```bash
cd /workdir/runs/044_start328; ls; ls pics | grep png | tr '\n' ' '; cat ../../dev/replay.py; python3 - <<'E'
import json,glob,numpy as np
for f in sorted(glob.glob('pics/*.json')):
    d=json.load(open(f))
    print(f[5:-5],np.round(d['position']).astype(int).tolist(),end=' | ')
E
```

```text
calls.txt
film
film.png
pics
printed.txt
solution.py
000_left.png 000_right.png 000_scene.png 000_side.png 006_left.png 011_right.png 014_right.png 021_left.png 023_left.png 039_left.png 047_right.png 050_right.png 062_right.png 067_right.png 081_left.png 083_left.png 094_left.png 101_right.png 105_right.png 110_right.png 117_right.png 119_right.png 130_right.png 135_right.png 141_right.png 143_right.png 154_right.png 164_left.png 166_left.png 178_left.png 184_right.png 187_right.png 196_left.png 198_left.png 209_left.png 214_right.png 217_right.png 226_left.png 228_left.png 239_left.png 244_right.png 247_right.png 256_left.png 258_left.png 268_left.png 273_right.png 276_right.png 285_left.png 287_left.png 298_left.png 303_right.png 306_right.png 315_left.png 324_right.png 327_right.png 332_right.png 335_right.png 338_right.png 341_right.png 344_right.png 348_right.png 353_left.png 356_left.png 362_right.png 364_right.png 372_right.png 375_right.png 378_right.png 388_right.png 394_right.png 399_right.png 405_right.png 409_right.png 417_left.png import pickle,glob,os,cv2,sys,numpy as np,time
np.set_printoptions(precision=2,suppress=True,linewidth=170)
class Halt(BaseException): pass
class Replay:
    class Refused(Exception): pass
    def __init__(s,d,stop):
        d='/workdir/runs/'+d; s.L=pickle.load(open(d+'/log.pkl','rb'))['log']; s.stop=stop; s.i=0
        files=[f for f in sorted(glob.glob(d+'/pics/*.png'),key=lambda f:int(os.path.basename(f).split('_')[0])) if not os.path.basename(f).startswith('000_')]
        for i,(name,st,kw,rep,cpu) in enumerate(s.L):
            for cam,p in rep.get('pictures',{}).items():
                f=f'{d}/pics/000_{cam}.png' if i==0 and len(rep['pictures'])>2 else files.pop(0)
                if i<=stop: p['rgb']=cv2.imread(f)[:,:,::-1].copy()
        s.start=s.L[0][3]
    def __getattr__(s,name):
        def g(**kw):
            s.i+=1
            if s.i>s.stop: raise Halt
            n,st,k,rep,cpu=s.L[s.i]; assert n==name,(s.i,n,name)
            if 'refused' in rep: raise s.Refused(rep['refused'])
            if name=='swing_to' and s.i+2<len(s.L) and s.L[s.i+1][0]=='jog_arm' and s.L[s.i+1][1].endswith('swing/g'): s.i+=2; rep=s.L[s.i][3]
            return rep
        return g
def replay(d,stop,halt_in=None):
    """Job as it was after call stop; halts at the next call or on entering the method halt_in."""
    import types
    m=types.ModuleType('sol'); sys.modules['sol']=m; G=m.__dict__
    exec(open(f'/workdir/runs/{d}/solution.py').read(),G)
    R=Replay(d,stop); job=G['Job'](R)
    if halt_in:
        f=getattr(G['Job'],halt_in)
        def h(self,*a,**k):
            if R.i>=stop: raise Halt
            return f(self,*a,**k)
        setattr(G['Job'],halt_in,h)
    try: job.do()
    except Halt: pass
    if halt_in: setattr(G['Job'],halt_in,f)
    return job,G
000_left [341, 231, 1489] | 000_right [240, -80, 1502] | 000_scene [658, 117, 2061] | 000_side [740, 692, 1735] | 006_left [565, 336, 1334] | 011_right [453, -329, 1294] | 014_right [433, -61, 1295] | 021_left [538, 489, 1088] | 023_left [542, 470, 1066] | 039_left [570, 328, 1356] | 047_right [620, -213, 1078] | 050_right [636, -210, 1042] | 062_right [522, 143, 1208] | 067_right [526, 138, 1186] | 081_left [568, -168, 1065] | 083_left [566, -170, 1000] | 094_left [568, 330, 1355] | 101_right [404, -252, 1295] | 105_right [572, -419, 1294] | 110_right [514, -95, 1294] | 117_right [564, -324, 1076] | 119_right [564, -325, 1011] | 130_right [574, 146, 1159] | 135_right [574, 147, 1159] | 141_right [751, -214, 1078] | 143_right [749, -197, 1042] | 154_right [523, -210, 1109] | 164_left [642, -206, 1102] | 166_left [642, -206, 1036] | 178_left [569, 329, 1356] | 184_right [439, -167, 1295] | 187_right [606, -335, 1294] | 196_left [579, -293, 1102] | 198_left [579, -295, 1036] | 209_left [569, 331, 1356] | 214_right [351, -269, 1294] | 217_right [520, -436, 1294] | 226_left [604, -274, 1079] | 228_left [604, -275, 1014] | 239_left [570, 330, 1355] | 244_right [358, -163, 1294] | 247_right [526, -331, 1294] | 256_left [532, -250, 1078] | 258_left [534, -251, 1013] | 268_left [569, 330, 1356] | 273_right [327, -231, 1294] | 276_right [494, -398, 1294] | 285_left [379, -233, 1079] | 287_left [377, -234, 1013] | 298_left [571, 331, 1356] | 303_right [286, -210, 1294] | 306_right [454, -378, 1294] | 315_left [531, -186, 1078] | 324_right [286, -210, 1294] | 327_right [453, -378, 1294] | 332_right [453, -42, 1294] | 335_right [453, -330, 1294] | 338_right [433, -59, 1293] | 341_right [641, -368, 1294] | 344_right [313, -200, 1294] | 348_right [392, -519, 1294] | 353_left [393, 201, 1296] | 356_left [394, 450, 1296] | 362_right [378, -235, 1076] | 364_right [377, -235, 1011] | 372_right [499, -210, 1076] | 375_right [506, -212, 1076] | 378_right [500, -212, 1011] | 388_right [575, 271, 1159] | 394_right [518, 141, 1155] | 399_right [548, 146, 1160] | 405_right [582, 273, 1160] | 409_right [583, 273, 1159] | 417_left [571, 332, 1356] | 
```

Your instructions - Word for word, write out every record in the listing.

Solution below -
```bash
cd /workdir/runs/044_start328; ls; ls pics | grep png | tr '\n' ' '; cat ../../dev/replay.py; python3 - <<'E'
import json,glob,numpy as np
for f in sorted(glob.glob('pics/*.json')):
    d=json.load(open(f))
    print(f[5:-5],np.round(d['position']).astype(int).tolist(),end=' | ')
E
```

```text
calls.txt
film
film.png
pics
printed.txt
solution.py
000_left.png 000_right.png 000_scene.png 000_side.png 006_left.png 011_right.png 014_right.png 021_left.png 023_left.png 039_left.png 047_right.png 050_right.png 062_right.png 067_right.png 081_left.png 083_left.png 094_left.png 101_right.png 105_right.png 110_right.png 117_right.png 119_right.png 130_right.png 135_right.png 141_right.png 143_right.png 154_right.png 164_left.png 166_left.png 178_left.png 184_right.png 187_right.png 196_left.png 198_left.png 209_left.png 214_right.png 217_right.png 226_left.png 228_left.png 239_left.png 244_right.png 247_right.png 256_left.png 258_left.png 268_left.png 273_right.png 276_right.png 285_left.png 287_left.png 298_left.png 303_right.png 306_right.png 315_left.png 324_right.png 327_right.png 332_right.png 335_right.png 338_right.png 341_right.png 344_right.png 348_right.png 353_left.png 356_left.png 362_right.png 364_right.png 372_right.png 375_right.png 378_right.png 388_right.png 394_right.png 399_right.png 405_right.png 409_right.png 417_left.png import pickle,glob,os,cv2,sys,numpy as np,time
np.set_printoptions(precision=2,suppress=True,linewidth=170)
class Halt(BaseException): pass
class Replay:
    class Refused(Exception): pass
    def __init__(s,d,stop):
        d='/workdir/runs/'+d; s.L=pickle.load(open(d+'/log.pkl','rb'))['log']; s.stop=stop; s.i=0
        files=[f for f in sorted(glob.glob(d+'/pics/*.png'),key=lambda f:int(os.path.basename(f).split('_')[0])) if not os.path.basename(f).startswith('000_')]
        for i,(name,st,kw,rep,cpu) in enumerate(s.L):
            for cam,p in rep.get('pictures',{}).items():
                f=f'{d}/pics/000_{cam}.png' if i==0 and len(rep['pictures'])>2 else files.pop(0)
                if i<=stop: p['rgb']=cv2.imread(f)[:,:,::-1].copy()
        s.start=s.L[0][3]
    def __getattr__(s,name):
        def g(**kw):
            s.i+=1
            if s.i>s.stop: raise Halt
            n,st,k,rep,cpu=s.L[s.i]; assert n==name,(s.i,n,name)
            if 'refused' in rep: raise s.Refused(rep['refused'])
            if name=='swing_to' and s.i+2<len(s.L) and s.L[s.i+1][0]=='jog_arm' and s.L[s.i+1][1].endswith('swing/g'): s.i+=2; rep=s.L[s.i][3]
            return rep
        return g
def replay(d,stop,halt_in=None):
    """Job as it was after call stop; halts at the next call or on entering the method halt_in."""
    import types
    m=types.ModuleType('sol'); sys.modules['sol']=m; G=m.__dict__
    exec(open(f'/workdir/runs/{d}/solution.py').read(),G)
    R=Replay(d,stop); job=G['Job'](R)
    if halt_in:
        f=getattr(G['Job'],halt_in)
        def h(self,*a,**k):
            if R.i>=stop: raise Halt
            return f(self,*a,**k)
        setattr(G['Job'],halt_in,h)
    try: job.do()
    except Halt: pass
    if halt_in: setattr(G['Job'],halt_in,f)
    return job,G
000_left [341, 231, 1489] | 000_right [240, -80, 1502] | 000_scene [658, 117, 2061] | 000_side [740, 692, 1735] | 006_left [565, 336, 1334] | 011_right [453, -329, 1294] | 014_right [433, -61, 1295] | 021_left [538, 489, 1088] | 023_left [542, 470, 1066] | 039_left [570, 328, 1356] | 047_right [620, -213, 1078] | 050_right [636, -210, 1042] | 062_right [522, 143, 1208] | 067_right [526, 138, 1186] | 081_left [568, -168, 1065] | 083_left [566, -170, 1000] | 094_left [568, 330, 1355] | 101_right [404, -252, 1295] | 105_right [572, -419, 1294] | 110_right [514, -95, 1294] | 117_right [564, -324, 1076] | 119_right [564, -325, 1011] | 130_right [574, 146, 1159] | 135_right [574, 147, 1159] | 141_right [751, -214, 1078] | 143_right [749, -197, 1042] | 154_right [523, -210, 1109] | 164_left [642, -206, 1102] | 166_left [642, -206, 1036] | 178_left [569, 329, 1356] | 184_right [439, -167, 1295] | 187_right [606, -335, 1294] | 196_left [579, -293, 1102] | 198_left [579, -295, 1036] | 209_left [569, 331, 1356] | 214_right [351, -269, 1294] | 217_right [520, -436, 1294] | 226_left [604, -274, 1079] | 228_left [604, -275, 1014] | 239_left [570, 330, 1355] | 244_right [358, -163, 1294] | 247_right [526, -331, 1294] | 256_left [532, -250, 1078] | 258_left [534, -251, 1013] | 268_left [569, 330, 1356] | 273_right [327, -231, 1294] | 276_right [494, -398, 1294] | 285_left [379, -233, 1079] | 287_left [377, -234, 1013] | 298_left [571, 331, 1356] | 303_right [286, -210, 1294] | 306_right [454, -378, 1294] | 315_left [531, -186, 1078] | 324_right [286, -210, 1294] | 327_right [453, -378, 1294] | 332_right [453, -42, 1294] | 335_right [453, -330, 1294] | 338_right [433, -59, 1293] | 341_right [641, -368, 1294] | 344_right [313, -200, 1294] | 348_right [392, -519, 1294] | 353_left [393, 201, 1296] | 356_left [394, 450, 1296] | 362_right [378, -235, 1076] | 364_right [377, -235, 1011] | 372_right [499, -210, 1076] | 375_right [506, -212, 1076] | 378_right [500, -212, 1011] | 388_right [575, 271, 1159] | 394_right [518, 141, 1155] | 399_right [548, 146, 1160] | 405_right [582, 273, 1160] | 409_right [583, 273, 1159] | 417_left [571, 332, 1356] | 
```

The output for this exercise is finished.